Paris’ Promenade Plantée
This item appears on page 61 of the September 2014 issue.
It’s a charming scene to visualize: Parisians boarding the Vincennes railway to spend the day, picnic baskets in hand, in the leafy Bois de Vincennes, newly ordered into existence by Napoleon III as a place of recreation for the working-class inhabitants of the 12th arrondissement. The Bois remains today as Paris’ largest public park.
The Vincennes railway ran its Bastille-Varenne-St-Maur route for over 100 years. In 1969, with the RER integrated into the line, the line was abandoned. Weed infestation had its way; junk was dumped along its route. Meanwhile, large sections of the 12th arrondissement had also gone seedy. By 1980 it was apparent that something had to be done, not just with the abandoned rail line but with its surrounding neighborhood.
Most dramatic among the improvements was the demolishment of the Bastille rail station in 1984 to make way for construction of Opéra Bastille. Then came a plan to turn the entire Vincennes rail bed into a landscaped pathway. Along its 3-mile route, four empty or badly used scraps of the arrondissement were incorporated into the design as garden milestones.

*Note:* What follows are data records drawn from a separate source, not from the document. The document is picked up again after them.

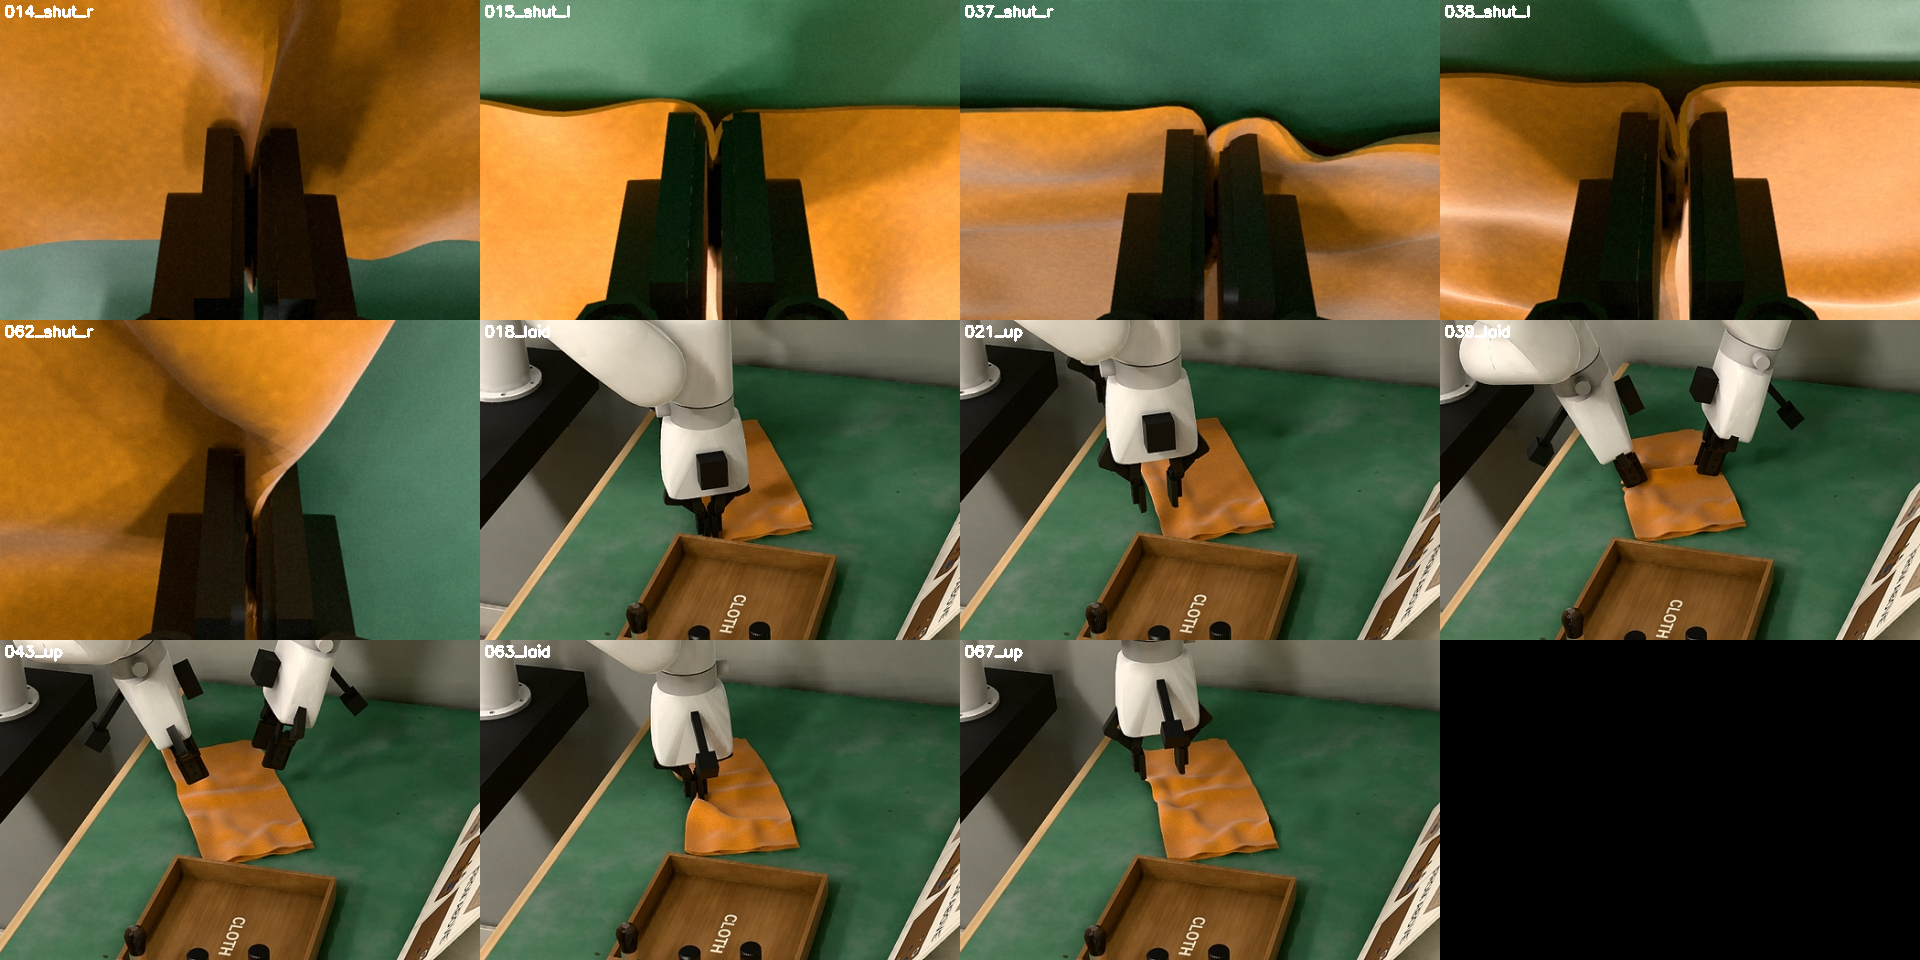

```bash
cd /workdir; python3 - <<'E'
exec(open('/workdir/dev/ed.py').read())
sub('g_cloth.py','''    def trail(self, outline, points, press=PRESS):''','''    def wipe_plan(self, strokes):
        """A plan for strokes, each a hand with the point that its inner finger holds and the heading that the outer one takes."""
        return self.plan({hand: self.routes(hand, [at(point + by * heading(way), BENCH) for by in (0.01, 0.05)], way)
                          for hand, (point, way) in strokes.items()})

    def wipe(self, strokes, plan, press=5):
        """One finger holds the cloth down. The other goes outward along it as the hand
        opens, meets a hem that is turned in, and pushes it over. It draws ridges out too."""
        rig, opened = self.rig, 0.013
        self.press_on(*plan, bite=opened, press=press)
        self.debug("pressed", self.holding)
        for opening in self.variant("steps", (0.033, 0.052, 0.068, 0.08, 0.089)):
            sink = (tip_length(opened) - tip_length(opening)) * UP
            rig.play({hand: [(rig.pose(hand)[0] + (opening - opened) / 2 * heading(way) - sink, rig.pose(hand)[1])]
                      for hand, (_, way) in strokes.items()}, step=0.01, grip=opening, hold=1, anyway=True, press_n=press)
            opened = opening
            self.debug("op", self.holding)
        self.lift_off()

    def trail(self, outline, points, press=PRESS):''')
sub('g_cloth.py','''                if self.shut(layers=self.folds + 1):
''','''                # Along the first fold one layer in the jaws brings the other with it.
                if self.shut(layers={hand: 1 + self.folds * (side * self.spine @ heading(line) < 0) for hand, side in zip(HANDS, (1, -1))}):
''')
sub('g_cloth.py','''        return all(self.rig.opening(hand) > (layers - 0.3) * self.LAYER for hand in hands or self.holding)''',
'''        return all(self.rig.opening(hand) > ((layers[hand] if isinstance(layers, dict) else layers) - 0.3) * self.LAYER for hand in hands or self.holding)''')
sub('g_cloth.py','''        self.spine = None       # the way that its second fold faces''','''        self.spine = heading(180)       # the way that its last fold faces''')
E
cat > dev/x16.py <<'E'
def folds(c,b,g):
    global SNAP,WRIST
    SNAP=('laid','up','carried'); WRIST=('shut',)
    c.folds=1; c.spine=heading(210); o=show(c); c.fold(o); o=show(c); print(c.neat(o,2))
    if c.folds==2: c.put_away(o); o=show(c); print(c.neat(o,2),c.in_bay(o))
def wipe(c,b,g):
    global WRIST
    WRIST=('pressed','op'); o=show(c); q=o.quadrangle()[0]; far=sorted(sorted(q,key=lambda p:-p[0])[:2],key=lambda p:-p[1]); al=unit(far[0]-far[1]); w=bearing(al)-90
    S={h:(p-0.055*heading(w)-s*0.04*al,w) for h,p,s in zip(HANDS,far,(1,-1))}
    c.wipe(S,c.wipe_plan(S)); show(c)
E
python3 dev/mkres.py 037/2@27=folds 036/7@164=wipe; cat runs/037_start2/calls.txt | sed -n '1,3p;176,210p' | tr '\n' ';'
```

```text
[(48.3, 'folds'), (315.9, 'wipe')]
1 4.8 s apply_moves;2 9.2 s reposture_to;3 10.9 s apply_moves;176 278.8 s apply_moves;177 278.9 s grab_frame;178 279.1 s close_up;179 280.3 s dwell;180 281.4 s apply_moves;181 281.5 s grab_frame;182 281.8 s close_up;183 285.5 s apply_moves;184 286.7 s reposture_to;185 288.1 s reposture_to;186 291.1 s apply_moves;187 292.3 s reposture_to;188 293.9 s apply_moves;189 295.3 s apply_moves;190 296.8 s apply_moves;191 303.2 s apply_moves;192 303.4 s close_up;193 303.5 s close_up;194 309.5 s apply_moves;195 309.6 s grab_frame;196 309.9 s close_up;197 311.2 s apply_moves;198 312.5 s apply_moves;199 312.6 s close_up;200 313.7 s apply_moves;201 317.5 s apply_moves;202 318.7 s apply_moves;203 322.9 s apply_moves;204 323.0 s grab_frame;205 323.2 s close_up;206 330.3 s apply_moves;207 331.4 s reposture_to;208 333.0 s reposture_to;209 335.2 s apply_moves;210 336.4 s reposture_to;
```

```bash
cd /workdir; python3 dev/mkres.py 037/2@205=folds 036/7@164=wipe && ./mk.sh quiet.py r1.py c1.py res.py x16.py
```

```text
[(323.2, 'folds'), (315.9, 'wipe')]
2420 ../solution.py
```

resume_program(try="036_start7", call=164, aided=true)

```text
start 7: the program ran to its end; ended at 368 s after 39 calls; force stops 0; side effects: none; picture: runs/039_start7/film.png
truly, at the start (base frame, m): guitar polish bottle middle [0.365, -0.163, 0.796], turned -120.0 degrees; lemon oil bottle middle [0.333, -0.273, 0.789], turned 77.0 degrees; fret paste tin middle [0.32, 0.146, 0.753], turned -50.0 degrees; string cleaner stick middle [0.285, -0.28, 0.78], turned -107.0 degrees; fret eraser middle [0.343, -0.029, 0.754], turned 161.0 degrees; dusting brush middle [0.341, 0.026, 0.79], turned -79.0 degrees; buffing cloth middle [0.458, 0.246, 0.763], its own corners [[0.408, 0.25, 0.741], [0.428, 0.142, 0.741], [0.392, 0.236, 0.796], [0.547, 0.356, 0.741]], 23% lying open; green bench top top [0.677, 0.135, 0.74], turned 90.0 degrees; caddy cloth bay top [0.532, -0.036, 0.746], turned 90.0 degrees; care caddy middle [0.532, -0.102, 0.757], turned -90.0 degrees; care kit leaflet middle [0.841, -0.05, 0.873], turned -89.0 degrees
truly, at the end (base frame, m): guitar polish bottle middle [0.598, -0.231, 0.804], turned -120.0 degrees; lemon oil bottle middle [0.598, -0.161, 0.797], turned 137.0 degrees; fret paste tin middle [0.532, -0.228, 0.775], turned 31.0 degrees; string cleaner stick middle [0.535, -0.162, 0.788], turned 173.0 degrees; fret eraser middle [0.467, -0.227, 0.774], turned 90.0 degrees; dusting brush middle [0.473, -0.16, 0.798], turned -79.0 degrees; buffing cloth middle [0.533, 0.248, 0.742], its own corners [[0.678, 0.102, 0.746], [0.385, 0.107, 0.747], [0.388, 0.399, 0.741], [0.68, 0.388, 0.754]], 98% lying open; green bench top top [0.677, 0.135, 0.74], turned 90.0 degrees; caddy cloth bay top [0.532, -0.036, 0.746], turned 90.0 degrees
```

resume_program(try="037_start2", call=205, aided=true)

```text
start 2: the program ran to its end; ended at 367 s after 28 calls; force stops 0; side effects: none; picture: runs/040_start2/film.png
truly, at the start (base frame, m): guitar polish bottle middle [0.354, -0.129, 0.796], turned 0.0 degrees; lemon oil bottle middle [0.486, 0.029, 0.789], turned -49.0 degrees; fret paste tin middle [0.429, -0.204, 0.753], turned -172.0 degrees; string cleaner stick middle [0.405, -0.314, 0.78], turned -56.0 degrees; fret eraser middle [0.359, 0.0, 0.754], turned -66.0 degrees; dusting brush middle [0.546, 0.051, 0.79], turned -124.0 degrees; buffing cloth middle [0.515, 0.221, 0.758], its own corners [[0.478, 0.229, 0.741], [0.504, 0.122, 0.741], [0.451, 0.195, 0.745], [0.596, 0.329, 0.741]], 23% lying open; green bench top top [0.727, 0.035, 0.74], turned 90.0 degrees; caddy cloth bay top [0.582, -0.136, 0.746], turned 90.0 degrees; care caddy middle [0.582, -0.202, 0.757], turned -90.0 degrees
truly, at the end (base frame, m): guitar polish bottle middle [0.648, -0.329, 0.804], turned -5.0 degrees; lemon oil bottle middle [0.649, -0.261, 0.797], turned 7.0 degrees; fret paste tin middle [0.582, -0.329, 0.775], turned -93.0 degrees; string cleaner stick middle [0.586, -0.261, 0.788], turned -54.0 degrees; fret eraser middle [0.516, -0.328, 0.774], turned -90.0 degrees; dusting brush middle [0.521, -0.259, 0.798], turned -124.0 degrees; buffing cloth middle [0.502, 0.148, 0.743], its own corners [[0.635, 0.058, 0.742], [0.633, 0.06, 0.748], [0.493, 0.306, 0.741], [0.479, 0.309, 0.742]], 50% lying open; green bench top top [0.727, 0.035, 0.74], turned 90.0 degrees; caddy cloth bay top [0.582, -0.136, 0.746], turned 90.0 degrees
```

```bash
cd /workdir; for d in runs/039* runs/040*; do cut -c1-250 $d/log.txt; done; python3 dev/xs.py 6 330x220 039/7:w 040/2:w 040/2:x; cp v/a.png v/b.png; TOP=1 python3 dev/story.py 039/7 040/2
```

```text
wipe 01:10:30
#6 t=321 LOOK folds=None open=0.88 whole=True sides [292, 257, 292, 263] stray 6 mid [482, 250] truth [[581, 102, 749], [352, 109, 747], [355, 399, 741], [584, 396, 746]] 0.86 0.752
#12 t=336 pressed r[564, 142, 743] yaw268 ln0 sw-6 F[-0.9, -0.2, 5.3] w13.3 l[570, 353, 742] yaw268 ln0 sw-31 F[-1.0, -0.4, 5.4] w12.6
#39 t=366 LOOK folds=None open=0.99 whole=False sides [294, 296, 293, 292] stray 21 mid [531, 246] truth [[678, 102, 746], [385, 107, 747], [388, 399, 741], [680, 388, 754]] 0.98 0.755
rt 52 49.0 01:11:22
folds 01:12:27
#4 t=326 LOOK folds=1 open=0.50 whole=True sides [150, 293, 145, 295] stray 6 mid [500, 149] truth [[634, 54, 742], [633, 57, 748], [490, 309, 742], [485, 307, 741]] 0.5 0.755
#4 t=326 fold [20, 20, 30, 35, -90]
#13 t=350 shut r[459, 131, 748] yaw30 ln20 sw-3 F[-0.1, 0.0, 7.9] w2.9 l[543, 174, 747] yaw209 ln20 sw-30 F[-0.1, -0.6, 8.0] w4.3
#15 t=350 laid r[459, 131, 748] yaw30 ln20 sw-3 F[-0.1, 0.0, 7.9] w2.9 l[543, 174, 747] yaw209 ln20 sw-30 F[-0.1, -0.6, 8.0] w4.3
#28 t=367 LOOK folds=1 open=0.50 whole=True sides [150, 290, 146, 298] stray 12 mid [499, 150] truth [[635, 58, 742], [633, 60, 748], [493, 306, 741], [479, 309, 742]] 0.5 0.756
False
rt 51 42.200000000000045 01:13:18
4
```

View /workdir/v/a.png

The pathway, La Promenade Plantée, begins atop the Bastille rail viaduct, its graceful brick arches below transformed into the street- level Viaduc des Arts, home to some 64 artisan workshops, ranging from textile restorers to musical instrument makers, along with cafés and restaurants.
On a sunny, puffy-white-cloud day in September 2013, I took a stairway just steps away from Opéra Bastille that delivered me to the elevated start of the pedestrian-only, lushly landscaped La Promenade Plantée.
The path took me through arched trellises draped with rosebushes, past flower beds filled with perennials and lavender and into the shade of dozens of varieties of trees — cherry, linden, hazelnut… . Benches along the way invited lingering.
Bird’s-eye views of the city opened up on either side as I strolled along at the approximate height of a 3-story building catching glimpses of neighboring rooftop gardens and — impossible to see from sidewalk level — architectural details of friezes, statuary and stained glass.
While I did not descend into the path’s first city-scrap garden, Jardin Hector-Malot, named for a prolific 20th-century author who lived in the neighborhood, my aerial view displayed it as one of simple, rhythmic pedestrian lanes bordered with trees.
The second city-scrap garden, Jardin de Reuilly, marked the halfway part of the walk and the end of its elevated portion. Far more diverse and much larger than the garden gone before, what was once the old commercial rail depot of Reuilly included a large lawn area, playgrounds for children, and themed gardens of ferns, bamboos, roses, rhododendrons, euphorbia and heather interspersed with four works of sculpture, three of which were naked women.
Nearby, the third of the scrap gardens, the Jardin de la Gare de Reuilly, retained the charming old station, the building repurposed for community usage and now informally surrounded with maples, oaks and beds of flowers.
A curved, wooden bridge at the edge of the Jardin de Reuilly delivered the path to street level, where the quite different second half of the walk awaited.
After first passing through a rather ordinary-looking cityscape of sidewalk-bordering plantings of lawn and trees, the path became a sunken walkway, cool and shady under a canopy of trees.
Then the path divided, pedestrians continuing on the right, bicyclists and inline skaters on the left. Hillsides sloped up on either side, densely covered with the unruly vegetation that had developed over the years, purposefully retained and supplemented with shrubs and wildflowers.
Several tunnels marked this section of the path, ivy dripping from their entrances. Dimly lit, with mossy nooks and gurgling water features, the trail took on a fairytale-like feel.
Near the trail’s end at Square Charles Péguy, named for the noted 19th-century French poet and the last of the four city-scrap gardens, I passed an old railcar resting on a section of rusting track, its open interior filled with an extravaganza of wildflowers in full bloom — a fitting, final punctuation mark to Paris’ charming Promenade Plantée.
The Promenade Plantée, the only elevated park in the world when constructed, provided the model for New York City’s High Line, completed in 2011. Chicago’s Bloomingdale Trail, under construction, also found inspiration in the Promenade.
Promenade Plantée is open daily, sunrise to sundown. The entrance is at the corner of Avenue Daumesnil, just east of Operá Bastille. To get there, take Métro Bastille.
Lifts, as well as stairways, are placed at frequent intervals along the elevated portion, making the pathway accessible to all.